The route from here back to Tolworth was a tale of snaking past double parked cars, negotiating frequent road and pavement works (Kingston is clearly no slouch in this department) and slowing past the frequent K2 coming in the opposite direction until we emerged back onto Tolworth Broadway, another busy point for losing and gaining passengers. Just beyond the Tolworth shopping opportunities comes the Tolworth roundabout where the A240 is carried over the A3 below… there seemed to be  major works going on inside the roundabout – all this scheduled to finish by September.  And I quote ‘Tolworth Broadway is set for an exciting new look and feel that puts pedestrians and shoppers at its centre.

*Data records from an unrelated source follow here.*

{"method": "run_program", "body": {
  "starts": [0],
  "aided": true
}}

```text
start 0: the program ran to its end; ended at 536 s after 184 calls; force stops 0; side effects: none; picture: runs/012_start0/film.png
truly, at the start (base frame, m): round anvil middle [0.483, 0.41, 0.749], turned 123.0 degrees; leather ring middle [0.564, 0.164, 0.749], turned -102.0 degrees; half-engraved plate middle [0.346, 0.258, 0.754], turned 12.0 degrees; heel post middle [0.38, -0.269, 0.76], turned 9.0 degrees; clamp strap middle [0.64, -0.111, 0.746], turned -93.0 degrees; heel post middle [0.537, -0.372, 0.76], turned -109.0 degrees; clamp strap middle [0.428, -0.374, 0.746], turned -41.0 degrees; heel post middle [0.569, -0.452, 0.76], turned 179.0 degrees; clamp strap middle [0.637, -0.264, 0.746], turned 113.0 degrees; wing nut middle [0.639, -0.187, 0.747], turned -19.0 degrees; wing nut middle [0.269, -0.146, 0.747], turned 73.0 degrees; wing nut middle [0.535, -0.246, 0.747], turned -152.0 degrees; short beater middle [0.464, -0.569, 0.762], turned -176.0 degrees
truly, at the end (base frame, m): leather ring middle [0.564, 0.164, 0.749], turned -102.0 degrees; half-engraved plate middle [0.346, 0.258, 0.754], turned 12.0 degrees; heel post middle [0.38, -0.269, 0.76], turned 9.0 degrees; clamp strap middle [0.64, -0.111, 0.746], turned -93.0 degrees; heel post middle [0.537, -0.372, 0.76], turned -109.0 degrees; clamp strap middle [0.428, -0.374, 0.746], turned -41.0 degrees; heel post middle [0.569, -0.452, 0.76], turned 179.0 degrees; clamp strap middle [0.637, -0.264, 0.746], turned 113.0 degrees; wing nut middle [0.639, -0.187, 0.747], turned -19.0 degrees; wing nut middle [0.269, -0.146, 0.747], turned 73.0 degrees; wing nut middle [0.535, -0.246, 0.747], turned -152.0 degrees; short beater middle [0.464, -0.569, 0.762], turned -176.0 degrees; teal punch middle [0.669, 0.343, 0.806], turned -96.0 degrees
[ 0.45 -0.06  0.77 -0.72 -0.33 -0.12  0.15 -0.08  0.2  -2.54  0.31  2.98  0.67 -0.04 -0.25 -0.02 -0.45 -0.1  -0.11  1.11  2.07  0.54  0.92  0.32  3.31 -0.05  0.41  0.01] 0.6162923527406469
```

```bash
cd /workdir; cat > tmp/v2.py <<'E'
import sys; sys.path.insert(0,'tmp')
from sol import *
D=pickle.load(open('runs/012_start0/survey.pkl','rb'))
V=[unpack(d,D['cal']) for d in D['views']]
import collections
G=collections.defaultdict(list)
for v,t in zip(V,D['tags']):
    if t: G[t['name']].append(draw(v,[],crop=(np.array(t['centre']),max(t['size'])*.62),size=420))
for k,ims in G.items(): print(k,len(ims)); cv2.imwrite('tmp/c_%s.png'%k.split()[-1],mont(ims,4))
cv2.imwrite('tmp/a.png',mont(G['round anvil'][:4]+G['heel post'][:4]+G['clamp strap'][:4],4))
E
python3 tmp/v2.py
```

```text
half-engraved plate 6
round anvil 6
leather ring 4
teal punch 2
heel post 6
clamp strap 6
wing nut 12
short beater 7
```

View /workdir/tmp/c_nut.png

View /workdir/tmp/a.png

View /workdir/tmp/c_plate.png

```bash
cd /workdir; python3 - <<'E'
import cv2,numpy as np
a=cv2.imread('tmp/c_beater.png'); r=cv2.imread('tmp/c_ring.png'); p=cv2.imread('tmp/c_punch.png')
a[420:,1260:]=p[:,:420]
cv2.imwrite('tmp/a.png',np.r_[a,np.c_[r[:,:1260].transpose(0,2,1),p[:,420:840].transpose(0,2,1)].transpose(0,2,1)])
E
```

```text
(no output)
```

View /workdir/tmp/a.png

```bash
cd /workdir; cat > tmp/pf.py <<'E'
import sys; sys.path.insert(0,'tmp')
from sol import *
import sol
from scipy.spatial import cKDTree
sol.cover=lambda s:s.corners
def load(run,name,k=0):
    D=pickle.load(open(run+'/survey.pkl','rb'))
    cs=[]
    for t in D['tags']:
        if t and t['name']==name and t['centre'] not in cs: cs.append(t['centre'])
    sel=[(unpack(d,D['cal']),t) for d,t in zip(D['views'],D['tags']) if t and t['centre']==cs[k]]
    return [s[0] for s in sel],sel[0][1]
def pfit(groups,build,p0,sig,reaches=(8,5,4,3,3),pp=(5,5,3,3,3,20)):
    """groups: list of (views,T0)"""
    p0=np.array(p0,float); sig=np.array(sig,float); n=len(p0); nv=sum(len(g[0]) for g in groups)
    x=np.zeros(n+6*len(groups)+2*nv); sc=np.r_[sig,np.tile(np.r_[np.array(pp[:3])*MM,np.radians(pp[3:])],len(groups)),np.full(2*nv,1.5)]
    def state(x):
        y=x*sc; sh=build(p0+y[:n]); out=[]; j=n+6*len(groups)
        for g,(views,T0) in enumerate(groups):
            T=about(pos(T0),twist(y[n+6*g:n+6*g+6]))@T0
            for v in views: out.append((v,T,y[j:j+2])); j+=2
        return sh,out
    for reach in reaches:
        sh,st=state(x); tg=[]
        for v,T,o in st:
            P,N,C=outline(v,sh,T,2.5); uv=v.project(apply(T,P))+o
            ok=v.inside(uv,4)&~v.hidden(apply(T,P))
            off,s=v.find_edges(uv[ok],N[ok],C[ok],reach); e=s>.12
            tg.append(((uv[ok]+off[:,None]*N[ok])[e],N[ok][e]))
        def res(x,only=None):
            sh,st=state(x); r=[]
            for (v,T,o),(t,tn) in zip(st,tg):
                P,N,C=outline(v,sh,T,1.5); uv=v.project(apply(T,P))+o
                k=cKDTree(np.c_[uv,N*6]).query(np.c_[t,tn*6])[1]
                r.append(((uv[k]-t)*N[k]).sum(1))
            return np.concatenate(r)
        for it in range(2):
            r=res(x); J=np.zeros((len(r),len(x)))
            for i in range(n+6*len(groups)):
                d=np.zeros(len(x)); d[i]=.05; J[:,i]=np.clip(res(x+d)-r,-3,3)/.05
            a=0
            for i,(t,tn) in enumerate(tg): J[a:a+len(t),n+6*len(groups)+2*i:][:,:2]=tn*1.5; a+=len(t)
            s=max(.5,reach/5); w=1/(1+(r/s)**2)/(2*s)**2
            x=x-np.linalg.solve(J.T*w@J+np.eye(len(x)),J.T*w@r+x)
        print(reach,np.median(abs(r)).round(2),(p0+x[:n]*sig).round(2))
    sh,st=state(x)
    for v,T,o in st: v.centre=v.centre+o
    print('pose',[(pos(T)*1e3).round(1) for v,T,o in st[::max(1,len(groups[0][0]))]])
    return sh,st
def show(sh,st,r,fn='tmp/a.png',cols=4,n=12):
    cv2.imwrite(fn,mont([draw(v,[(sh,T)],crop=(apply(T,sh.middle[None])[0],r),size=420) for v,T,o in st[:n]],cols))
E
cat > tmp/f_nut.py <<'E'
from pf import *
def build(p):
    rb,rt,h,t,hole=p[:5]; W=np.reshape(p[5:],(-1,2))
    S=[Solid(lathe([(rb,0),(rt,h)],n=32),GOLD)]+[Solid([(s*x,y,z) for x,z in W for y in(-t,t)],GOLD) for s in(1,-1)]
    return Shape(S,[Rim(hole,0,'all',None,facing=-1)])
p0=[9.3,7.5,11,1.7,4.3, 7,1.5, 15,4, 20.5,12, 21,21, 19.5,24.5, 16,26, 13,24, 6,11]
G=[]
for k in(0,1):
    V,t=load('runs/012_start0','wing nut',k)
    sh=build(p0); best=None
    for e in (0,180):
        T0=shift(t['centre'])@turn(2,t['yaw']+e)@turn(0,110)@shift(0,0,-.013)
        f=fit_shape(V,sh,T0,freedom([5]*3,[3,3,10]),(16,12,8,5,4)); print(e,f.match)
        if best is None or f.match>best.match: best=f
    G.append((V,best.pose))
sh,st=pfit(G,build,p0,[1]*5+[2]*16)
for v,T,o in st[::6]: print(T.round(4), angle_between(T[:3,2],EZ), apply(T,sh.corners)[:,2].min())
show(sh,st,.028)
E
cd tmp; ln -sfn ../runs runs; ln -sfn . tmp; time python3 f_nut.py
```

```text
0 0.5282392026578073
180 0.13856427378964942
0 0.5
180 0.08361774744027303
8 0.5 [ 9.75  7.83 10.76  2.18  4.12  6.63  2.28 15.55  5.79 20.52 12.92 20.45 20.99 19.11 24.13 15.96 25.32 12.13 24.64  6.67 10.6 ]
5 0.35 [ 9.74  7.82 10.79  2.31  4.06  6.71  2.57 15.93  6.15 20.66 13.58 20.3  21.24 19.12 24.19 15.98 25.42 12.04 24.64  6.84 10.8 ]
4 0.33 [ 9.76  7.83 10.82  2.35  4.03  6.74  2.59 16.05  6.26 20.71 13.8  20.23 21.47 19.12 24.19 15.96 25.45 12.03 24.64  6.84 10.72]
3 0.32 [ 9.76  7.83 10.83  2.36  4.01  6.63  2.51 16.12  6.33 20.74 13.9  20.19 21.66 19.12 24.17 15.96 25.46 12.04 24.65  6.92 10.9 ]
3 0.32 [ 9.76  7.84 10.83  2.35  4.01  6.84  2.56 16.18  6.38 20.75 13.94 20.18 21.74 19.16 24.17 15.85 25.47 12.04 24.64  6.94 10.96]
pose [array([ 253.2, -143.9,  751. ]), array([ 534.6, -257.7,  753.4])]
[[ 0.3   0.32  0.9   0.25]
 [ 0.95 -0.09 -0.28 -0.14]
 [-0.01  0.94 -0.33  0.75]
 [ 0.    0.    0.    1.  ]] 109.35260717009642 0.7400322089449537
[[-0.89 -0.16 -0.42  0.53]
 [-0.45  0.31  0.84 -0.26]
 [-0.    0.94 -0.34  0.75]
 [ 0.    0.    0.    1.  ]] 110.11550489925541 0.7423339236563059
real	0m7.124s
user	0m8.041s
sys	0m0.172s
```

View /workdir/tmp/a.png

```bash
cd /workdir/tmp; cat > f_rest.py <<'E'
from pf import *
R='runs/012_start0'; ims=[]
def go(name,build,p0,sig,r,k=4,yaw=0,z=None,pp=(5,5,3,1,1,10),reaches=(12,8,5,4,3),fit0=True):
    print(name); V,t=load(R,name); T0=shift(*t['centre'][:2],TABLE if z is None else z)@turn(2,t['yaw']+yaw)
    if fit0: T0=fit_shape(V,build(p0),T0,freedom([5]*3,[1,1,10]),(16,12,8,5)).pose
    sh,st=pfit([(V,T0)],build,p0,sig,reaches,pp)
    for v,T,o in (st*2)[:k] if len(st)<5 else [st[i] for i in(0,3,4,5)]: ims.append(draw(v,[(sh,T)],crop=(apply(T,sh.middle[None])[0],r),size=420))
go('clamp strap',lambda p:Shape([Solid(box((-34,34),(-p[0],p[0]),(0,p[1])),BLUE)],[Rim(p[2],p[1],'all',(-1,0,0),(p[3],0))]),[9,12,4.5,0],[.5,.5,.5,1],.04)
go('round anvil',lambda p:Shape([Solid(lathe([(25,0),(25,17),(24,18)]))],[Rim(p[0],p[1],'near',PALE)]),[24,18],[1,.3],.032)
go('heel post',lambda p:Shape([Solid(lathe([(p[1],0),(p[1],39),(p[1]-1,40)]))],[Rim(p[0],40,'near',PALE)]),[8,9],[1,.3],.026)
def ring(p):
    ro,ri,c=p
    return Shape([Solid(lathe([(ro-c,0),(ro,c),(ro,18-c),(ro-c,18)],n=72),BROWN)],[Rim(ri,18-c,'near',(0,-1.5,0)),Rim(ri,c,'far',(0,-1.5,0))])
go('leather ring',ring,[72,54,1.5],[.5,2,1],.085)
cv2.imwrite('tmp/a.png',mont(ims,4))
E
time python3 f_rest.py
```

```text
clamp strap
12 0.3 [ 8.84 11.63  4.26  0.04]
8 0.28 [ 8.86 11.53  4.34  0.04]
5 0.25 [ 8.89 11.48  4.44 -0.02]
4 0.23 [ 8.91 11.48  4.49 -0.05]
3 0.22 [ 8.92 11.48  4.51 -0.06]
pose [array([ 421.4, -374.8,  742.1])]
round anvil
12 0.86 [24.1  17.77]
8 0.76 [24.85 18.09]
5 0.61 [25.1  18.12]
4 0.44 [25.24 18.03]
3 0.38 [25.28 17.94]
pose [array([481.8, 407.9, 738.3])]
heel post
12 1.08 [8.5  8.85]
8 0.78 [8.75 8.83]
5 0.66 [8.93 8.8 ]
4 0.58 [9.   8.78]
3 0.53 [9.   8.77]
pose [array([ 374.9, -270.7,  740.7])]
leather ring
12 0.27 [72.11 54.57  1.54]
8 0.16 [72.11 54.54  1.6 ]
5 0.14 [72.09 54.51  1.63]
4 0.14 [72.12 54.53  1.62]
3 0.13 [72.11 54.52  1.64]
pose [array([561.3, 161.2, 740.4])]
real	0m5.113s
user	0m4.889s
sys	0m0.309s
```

Particular attention is being paid to improving Tolworth Broadway as a high street and to balancing the priority between pedestrians, cyclists, and vehicular traffic by creating a more inviting and friendly environment and reducing traffic speeds.’
Fortunately the K2 finds its own space after this and heads down Jubilee Way alongside King George Playing Fields, which will tell you it was not in the current monarch’s reign that these were laid down.  After this breath of fresh air we were quite surprised to then arrive in the middle of an industrial estate with several car repair places, storage facilities, and, best of all, the Brick Library’ ‘Do you get fined if you hang onto them for more than three weeks?’ Jo asked – and indeed do they have ISBN numbers. I was not able to find out much more so can only assume they offer a ‘brick matching’ service (cue jokes about speed dating perhaps).

As quickly as we had entered the industrial zone we came back into a residential area and then turned onto the main Hook Road, stopping at what was once Hook Library but is now the Hook Centre offering a wider range of public service loan options.  This circa 45 minute trip, in a strange way, proved less annoying than Hounslow but less memorable also. We got off carefully avoiding more pavement improvement works.